Lumber Liquidators doesn’t need to do full recall

The CPSC said today that Lumber Liquidators doesn’t need to recall of the China-made laminate flooring products it sold in recent years because none of the air quality tests found that the formaldehyde levels in them were higher than federal guidelines. The agency also advised homeowners not to remove the flooring from their homes themselves because doing so could expose them to more formaldehyde than leaving it it. It did urge those who purchased the flooring products to contact Lumber Liquidators Holdings Inc (NYSE:LL) to participate in the air quality testing program. The retailer will send free tests to those who participate in the program. Consumers who bought the products in question between February 2012 and May 2015 are eligible to receive the free test kits.

The flooring retailer has been under attack since early 2015 by short-sellers who triggered an investigation about whether its laminate flooring products that were made in China expose consumers to levels of formaldehyde that are higher than the guidelines. Whitney Tilson has a sizable short position in Lumber Liquidators, which was his biggest short.

As part of the agreement with the CPSC, Lumber Liquidators agreed not to resume sales of the China-made laminate flooring, which it halted about a year ago. Also the CPSC must approve any future sale, transfer or disposal of the leftover inventory of the flooring in question.

Still litigation risk for Lumber Liquidators

Wedbush analyst Seth Basham warned that although the agreement is a big positive for Lumber Liquidators, there is still risk that the retail chain will face litigation related to the issue.
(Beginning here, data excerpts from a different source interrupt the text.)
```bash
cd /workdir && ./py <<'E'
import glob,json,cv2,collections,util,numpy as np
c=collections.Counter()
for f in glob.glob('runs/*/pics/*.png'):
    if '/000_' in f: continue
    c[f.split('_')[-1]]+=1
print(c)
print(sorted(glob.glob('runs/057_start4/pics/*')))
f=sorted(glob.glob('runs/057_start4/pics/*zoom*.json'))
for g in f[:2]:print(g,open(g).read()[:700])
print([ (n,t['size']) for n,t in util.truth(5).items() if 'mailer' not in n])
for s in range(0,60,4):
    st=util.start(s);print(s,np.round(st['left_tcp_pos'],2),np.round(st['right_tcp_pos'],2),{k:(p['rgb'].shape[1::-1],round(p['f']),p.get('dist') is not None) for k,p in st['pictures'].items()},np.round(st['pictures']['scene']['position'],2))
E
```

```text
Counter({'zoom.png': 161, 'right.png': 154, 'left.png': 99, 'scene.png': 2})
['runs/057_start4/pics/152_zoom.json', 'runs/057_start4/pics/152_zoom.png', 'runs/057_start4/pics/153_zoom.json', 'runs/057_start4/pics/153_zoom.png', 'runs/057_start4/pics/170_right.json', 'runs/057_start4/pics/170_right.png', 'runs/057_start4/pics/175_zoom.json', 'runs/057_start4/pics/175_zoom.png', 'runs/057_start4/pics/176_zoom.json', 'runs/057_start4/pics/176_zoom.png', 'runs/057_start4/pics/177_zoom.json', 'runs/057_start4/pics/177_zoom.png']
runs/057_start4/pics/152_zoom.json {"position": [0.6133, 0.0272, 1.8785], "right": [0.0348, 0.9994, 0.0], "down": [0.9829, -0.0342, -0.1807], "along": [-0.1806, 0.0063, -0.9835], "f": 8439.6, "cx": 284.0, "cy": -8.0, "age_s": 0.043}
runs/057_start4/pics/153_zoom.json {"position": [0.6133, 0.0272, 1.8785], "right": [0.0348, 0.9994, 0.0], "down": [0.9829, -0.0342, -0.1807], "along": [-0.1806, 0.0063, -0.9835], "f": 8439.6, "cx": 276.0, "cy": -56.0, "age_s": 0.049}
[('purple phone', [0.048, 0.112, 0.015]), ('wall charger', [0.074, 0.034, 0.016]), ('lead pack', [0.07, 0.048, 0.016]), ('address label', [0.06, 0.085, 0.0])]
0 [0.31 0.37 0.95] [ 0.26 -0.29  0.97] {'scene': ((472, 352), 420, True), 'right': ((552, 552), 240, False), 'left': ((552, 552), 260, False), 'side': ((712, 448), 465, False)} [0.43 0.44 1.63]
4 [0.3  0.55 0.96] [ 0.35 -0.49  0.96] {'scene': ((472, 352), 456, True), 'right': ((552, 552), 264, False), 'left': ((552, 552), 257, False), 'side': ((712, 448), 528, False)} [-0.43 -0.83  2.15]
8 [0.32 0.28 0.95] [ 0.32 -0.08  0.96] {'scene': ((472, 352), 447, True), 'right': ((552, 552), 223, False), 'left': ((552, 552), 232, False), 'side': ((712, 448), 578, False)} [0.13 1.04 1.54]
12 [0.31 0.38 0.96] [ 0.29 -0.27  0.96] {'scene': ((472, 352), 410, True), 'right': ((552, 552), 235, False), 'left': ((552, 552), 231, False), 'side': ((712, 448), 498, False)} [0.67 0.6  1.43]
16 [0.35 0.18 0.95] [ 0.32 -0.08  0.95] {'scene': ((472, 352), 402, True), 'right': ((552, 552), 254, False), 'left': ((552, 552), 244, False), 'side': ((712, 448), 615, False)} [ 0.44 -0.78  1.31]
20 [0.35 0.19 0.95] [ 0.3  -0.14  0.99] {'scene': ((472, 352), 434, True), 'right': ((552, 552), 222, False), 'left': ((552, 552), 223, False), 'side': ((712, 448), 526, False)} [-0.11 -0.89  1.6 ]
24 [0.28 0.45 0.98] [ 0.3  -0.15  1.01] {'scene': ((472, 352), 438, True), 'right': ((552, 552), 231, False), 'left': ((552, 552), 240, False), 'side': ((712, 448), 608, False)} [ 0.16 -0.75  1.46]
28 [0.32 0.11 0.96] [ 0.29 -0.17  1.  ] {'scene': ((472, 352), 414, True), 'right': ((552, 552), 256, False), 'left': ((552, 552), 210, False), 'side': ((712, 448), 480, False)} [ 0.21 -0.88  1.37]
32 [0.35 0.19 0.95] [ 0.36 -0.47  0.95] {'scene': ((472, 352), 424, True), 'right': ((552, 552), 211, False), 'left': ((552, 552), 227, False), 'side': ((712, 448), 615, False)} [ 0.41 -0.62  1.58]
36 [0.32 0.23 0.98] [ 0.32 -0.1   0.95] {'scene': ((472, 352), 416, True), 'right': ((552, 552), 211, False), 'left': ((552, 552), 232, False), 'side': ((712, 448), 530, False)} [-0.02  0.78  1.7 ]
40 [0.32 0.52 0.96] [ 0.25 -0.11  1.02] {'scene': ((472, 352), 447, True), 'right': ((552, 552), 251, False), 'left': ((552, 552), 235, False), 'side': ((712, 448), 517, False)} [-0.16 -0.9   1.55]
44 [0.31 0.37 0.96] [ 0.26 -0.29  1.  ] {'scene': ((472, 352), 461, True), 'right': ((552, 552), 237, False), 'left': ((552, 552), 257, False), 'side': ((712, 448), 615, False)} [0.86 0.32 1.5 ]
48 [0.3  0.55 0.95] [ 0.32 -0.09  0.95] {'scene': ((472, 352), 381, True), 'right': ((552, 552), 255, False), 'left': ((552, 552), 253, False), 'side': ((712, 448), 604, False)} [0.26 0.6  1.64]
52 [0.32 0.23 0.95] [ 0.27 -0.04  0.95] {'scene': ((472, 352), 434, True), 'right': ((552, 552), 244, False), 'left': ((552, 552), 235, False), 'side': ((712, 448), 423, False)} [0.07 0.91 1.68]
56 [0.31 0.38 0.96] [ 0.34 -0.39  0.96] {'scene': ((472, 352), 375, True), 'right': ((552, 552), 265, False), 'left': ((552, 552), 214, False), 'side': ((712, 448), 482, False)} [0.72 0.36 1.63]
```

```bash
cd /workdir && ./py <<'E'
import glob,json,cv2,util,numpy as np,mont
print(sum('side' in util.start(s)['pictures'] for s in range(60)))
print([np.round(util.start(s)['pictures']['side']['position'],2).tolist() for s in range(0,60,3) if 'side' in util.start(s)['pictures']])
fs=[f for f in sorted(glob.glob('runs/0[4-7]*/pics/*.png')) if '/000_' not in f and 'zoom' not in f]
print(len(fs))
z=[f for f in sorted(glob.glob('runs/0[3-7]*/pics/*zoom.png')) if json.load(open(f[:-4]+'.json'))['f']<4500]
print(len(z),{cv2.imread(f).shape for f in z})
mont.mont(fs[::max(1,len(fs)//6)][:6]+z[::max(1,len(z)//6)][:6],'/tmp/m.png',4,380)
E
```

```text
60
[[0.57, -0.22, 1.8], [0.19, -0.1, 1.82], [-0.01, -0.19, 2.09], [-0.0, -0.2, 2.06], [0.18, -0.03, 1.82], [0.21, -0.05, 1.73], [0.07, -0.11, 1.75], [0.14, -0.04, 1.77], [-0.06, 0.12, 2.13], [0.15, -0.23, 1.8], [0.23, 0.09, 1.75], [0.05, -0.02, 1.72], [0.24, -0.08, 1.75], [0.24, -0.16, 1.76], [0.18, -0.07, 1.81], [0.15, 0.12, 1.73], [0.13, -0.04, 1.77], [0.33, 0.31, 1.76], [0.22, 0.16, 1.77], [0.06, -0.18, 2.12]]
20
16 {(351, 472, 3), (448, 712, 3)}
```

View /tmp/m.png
He pointed out that the most important aspect of the agreement is that the retailer won’t have to incur the massive financial liabilities associated with a huge recall, but he isn’t surprised by this because the decision was based on the results of tests conducted by the Centers for Disease Control earlier this year, which had already been announced.

What Basham is most concerned about is the Multi District Litigation class action products liability lawsuit, which is keeping him at Neutral on the company, although he also noted that there are still several legal issues open. He is particularly concerned about the MDL lawsuit because it doesn’t hinge on all the same issues as the Prop 65 case in California, which Lumber Liquidators received a positive final ruling in.

One of the biggest reasons he’s concerned about the MDL case is because part of it deals with the retailer’s labeling of products as “CARB Phase 2 Compliant” when they might not actually have been. He sees this as possibly being grounds for a claim, and if one is awarded, he said it could be quite sizable, depending on “how it is constructed and how the case is settled.” More than 600,000 consumers purchased the company’s China-made laminate flooring for a total of more than $600 million, and Lumber Liquidators Holdings Inc (NYSE:LL) had only $79 million in liquidity as of May 11.